And I had heard where that factory building was, and I remember approaching
it, uh, and getting out of, uh, the jeep and walking across a courtyard
where I saw some skeletal figures, uh, uh, trying to, to get some water
from a hand pump. But over on the other side, uh, leaning, uh, next to the,
against the wall next to the entrance of the building I saw a girl standing,
and, and I decided to go, walk up to her. And I asked her in German and
in English whether she spoke either language, and she answered me in, in
German. And, uh, I, uh, I asked about her companions and she, she said,
uh, "Come let me show you." And we went inside the factory. Uh, it was an
indescribable scene.

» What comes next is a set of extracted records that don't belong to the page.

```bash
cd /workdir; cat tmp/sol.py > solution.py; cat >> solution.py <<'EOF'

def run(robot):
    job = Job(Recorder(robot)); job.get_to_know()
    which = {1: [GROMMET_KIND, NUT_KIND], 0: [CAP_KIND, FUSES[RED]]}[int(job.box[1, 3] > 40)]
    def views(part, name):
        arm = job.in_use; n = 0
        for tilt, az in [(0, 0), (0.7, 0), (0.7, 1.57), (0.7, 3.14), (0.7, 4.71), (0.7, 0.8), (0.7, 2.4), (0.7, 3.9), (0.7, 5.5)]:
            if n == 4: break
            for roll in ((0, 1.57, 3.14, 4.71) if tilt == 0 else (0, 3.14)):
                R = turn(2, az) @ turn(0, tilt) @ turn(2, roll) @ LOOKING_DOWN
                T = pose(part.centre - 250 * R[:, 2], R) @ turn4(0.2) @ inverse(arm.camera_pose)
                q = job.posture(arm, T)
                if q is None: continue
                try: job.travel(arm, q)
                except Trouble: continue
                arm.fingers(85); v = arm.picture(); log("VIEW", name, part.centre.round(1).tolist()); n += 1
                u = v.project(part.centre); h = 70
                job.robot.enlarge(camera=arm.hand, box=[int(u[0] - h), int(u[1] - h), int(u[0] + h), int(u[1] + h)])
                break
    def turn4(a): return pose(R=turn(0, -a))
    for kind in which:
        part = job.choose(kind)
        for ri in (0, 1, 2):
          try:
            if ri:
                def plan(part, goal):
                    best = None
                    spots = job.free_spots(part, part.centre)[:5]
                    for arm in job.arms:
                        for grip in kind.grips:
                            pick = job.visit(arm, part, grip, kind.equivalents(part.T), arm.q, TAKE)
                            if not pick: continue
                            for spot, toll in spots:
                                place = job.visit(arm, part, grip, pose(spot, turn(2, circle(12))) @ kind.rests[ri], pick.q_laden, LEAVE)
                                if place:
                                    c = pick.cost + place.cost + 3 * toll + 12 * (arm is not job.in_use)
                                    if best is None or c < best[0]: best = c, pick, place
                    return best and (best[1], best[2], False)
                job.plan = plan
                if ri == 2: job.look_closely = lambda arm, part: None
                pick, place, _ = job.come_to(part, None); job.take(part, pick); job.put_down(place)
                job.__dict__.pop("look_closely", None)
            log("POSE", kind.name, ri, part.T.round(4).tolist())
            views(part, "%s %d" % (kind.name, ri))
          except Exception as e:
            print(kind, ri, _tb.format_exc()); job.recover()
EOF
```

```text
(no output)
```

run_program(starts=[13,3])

There were women scattered over the floor on scraps
of straw, some, some of them quite obviously with the mark of death on their
faces. Uh, their, they, they, all of them looked just horrible, and of course
we could see they were emaciated and, and ill. And something that I have
never been able to forget, was an extraordinary thing that happened. The
girl who was my guide made sort of a sweeping gesture over this scene of
devastation, and said the following words: "Noble be man, merciful and good."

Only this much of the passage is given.